Aqui temos Leena, que está a passar uma fase difícil após a morte da irmã mais nova, que se refugiou no trabalho como mecanismo de defesa e que partilha um apartamento com amigos em Londres. E Eileen, de 79 anos, avó de Leena, que sente que a sua vida precisa de alguma emoção depois do marido a ter abandonado após longos anos dum casamento morno e que vive numa pequena vila da Inglaterra rural. Quando Leena recebe umas férias compulsivas do trabalho, decide que está na altura de trocar de sítio com a avó e afastarem-se das suas rotinas.

Gostei bastante deste livro. Para já, fala numa coisa que eu ando a batalhar há alguns anos, e que é: ser idoso não significa que já estamos mortos, ou que nos tornámos crianças novamente. Temos muito a mania de tratar os mais velhos como pessoas que perderam a capacidade de decidir o que é melhor para eles, ou que têm livre arbítrio para fazerem o que lhes apetece, tal como nós. E fazemos isso esquecendo-nos que, possivelmente, chegaremos ao mesmo ponto, e que, apesar de mais dor aqui e ali, ou mais doença menos doença, no nosso íntimo continuaremos a ser os mesmos, e certamente continuaremos a querer ter as rédeas da nossa vida. E sexo! Com quem nos apetecer! Este livro foi excelente em fazer-nos olhar para o mundo como uma mulher de 79 anos, que ainda tem muito para viver, e só por isso já ganhou muitas estrelas na minha consideração.

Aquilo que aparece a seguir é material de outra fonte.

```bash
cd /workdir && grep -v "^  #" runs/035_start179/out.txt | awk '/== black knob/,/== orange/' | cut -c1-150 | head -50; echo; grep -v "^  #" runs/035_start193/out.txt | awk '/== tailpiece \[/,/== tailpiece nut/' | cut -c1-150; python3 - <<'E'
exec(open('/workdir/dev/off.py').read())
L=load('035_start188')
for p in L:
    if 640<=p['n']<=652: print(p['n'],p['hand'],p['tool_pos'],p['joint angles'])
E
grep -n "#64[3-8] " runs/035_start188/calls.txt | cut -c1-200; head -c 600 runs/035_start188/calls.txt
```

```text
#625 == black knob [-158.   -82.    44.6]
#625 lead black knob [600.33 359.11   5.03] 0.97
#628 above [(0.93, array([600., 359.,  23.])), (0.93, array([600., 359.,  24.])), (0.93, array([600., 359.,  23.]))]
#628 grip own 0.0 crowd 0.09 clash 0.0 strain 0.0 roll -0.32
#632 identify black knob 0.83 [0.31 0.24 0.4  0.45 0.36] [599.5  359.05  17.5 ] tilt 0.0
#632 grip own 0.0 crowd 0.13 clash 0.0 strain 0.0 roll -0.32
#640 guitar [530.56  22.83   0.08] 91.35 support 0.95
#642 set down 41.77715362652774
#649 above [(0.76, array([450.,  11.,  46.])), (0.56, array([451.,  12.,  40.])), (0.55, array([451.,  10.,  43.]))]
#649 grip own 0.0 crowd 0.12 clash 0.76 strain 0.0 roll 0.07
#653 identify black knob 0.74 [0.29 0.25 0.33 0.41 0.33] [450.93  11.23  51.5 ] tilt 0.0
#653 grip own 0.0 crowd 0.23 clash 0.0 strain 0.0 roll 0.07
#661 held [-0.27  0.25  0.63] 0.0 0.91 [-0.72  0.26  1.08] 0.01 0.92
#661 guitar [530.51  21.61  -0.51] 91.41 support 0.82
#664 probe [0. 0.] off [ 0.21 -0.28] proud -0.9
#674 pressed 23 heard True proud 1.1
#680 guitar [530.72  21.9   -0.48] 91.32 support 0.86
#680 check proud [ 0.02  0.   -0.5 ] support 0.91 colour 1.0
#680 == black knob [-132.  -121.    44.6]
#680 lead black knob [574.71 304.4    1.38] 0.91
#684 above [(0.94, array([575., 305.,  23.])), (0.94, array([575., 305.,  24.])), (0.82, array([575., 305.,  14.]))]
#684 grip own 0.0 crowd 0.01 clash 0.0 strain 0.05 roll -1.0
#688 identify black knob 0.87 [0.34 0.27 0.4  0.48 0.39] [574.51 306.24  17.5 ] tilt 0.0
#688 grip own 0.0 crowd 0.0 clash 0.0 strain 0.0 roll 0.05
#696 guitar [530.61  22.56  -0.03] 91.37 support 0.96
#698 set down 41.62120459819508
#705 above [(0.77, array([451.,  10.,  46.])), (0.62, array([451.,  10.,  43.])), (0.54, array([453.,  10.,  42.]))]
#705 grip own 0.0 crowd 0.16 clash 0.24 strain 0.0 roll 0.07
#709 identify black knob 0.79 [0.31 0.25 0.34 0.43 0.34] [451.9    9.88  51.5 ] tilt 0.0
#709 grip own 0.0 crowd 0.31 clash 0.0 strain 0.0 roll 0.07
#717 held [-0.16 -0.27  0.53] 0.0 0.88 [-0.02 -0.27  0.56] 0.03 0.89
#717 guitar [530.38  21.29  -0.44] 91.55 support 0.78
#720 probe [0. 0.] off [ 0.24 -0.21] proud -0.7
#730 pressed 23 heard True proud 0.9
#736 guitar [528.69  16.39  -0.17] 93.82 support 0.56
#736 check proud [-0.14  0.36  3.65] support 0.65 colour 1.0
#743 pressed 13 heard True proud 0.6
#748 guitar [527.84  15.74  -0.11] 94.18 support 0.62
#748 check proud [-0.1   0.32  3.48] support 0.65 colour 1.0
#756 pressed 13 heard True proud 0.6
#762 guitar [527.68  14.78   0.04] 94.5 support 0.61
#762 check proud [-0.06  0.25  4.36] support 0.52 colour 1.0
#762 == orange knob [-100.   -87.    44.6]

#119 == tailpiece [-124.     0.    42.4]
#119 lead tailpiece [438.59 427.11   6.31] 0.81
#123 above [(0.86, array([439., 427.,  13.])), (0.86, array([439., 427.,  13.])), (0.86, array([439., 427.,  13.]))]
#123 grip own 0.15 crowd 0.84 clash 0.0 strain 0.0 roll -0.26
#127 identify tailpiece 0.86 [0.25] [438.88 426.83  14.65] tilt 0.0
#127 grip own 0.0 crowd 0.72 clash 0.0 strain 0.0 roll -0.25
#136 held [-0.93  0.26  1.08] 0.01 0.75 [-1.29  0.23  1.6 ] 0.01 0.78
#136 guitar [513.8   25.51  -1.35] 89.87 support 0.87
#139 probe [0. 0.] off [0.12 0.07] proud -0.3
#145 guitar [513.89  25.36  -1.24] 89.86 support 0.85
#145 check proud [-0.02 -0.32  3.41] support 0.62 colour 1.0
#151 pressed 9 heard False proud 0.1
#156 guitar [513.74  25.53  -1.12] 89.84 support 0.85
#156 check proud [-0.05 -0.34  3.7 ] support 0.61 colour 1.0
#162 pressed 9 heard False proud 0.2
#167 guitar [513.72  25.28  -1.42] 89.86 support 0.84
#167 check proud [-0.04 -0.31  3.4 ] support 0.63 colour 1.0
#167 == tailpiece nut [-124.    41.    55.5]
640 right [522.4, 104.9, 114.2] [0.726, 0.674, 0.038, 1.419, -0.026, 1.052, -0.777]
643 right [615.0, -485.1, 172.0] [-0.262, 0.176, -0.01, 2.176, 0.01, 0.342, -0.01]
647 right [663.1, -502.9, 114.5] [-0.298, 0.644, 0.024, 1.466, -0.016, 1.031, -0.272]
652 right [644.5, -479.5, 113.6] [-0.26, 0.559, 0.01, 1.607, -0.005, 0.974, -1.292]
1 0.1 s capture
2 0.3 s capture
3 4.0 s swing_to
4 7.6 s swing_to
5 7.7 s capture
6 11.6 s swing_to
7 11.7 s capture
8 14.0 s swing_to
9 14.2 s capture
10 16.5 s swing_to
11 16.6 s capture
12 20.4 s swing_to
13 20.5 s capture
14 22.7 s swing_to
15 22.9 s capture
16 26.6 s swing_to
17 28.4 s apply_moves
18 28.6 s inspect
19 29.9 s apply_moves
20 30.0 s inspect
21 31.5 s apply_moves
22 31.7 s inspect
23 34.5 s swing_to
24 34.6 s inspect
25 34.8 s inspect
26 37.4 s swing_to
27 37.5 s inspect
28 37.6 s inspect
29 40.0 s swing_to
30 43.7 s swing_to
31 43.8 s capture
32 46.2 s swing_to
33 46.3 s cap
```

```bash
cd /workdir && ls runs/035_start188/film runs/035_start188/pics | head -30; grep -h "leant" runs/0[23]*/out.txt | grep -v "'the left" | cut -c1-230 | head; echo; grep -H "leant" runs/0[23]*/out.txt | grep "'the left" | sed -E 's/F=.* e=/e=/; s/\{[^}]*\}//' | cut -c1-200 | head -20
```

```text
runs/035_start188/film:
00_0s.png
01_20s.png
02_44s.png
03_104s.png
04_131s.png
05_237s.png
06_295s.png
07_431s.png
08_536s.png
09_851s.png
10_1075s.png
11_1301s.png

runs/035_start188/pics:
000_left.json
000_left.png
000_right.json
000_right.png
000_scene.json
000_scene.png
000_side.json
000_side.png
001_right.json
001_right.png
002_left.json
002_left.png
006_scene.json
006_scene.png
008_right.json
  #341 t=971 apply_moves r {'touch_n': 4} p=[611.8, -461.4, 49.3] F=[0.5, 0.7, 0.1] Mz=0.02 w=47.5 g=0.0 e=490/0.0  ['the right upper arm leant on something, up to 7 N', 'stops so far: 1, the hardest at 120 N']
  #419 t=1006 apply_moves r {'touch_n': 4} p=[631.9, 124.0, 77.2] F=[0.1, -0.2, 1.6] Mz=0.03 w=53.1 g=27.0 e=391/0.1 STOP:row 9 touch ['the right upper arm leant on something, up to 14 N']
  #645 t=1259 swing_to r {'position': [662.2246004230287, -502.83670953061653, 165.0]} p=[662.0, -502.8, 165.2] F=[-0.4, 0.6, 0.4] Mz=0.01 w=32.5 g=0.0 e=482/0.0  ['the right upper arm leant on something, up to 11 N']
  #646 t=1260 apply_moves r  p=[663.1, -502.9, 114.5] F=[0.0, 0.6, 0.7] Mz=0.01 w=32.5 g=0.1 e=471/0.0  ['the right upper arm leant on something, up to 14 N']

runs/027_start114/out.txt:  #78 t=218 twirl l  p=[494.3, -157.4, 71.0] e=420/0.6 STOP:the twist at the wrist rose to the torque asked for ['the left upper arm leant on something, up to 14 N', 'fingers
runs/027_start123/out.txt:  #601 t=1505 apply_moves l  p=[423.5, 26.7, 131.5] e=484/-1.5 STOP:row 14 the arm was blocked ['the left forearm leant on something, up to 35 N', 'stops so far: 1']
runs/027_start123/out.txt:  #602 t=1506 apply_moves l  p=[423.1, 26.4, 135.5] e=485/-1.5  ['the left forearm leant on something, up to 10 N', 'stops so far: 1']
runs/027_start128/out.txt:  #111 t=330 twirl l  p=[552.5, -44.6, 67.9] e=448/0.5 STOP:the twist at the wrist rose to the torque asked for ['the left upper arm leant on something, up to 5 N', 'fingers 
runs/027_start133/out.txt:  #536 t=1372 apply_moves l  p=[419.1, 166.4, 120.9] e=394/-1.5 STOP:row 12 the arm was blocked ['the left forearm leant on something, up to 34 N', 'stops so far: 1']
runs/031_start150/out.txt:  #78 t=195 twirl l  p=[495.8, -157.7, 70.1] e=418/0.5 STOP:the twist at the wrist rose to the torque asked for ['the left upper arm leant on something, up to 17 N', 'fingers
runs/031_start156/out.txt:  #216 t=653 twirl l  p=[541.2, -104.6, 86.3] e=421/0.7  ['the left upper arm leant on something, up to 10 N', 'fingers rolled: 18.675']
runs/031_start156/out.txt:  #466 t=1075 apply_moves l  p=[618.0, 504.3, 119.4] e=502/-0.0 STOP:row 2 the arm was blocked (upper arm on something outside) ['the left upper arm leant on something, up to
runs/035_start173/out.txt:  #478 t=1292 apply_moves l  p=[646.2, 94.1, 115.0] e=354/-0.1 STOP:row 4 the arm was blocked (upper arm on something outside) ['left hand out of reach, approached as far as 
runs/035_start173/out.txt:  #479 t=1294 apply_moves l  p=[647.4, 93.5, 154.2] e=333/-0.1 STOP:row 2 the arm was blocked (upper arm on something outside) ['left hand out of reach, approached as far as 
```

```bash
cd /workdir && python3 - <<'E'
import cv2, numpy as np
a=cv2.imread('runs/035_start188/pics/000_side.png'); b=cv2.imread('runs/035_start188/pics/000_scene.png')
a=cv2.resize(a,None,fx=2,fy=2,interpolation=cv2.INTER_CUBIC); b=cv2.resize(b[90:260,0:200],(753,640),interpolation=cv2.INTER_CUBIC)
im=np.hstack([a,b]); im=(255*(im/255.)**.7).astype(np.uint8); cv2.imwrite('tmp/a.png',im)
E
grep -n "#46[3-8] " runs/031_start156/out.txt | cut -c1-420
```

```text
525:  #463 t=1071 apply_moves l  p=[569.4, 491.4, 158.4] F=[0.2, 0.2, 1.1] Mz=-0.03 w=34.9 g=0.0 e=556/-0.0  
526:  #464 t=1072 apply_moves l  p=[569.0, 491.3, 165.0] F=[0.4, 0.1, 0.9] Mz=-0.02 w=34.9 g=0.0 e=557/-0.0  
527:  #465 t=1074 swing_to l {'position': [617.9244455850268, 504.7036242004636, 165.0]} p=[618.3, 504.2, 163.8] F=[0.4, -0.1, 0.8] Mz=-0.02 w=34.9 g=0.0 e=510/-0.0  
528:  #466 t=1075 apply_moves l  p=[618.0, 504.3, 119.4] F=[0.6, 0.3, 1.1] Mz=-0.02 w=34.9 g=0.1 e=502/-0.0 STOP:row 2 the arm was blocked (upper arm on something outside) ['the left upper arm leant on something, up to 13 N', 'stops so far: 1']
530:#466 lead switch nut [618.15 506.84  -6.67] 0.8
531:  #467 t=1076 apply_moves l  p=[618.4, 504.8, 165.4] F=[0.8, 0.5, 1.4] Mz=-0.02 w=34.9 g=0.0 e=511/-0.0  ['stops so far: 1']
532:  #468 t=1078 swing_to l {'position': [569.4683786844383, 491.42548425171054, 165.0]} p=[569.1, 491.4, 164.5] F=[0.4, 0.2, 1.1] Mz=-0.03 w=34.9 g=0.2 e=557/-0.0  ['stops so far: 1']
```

Depois, estava bem escrito, com ideias engraçadas, personagens credíveis e que criam empatia, e foi uma delícia de ler do princípio ao fim. Ainda houve para lá um romance entre Leena e outro habitante da aldeia onde a avó vive, que foi, na minha modesta opinião, a parte mais previsível e menos interessante do livro, mas suponho que teria que existir.

Recomendo a todos os que gostam duma boa história, que não têm medo da velhice, e mais ainda se tiverem. Todos os que querem ler um livro que os faça sentir bem.

Boas Leituras!

Goodreads Review

On my quest to read all the chick lit known to man, I came across The Switch, from Beth O’Leary, author of The Flatshare, that I have previously read and liked a lot. And this made me want to jump right to this one.

Here we can find twentysomething Leena that is going through a rough time after her younger sister passed away due to cancer. She has dived into work as a coping mechanism, but that does not go well, and she finds herself on forced holidays for 2 months. Her grandmother, Eileen, is 79 years old, grieving the loss of her granddaughter, helping her daughter cope, while at the same time recovering from her failed marriage. Leena believes it’s time they swapped places for a while, for her to rest and for her grandmother to find love in London.

I really enjoyed this book, especially because of the way elderly life is depicted. I have been saying for a long time that being old does not equal being dead or being a child again, and old people deserve to be treated with same dignity and respect as us. Old people, except in dementia cases, have not lost the ability to decide what is best for their life, even we don’t agree with their choices, same as us. And we also tend to forget that we are becoming old people sooner rather than later. And when that happens, we will find out that we are more or less the same in our spirit, even if our body is giving us more grief. And we will still want to decide about our own life. And we will still want things like having fun, have hobbies, go out, and having sex. With whoever we want to! This book was excellent is making us see life as a 79 year old woman, and how much we still have to look forward to at that age, and I loved it because of that. 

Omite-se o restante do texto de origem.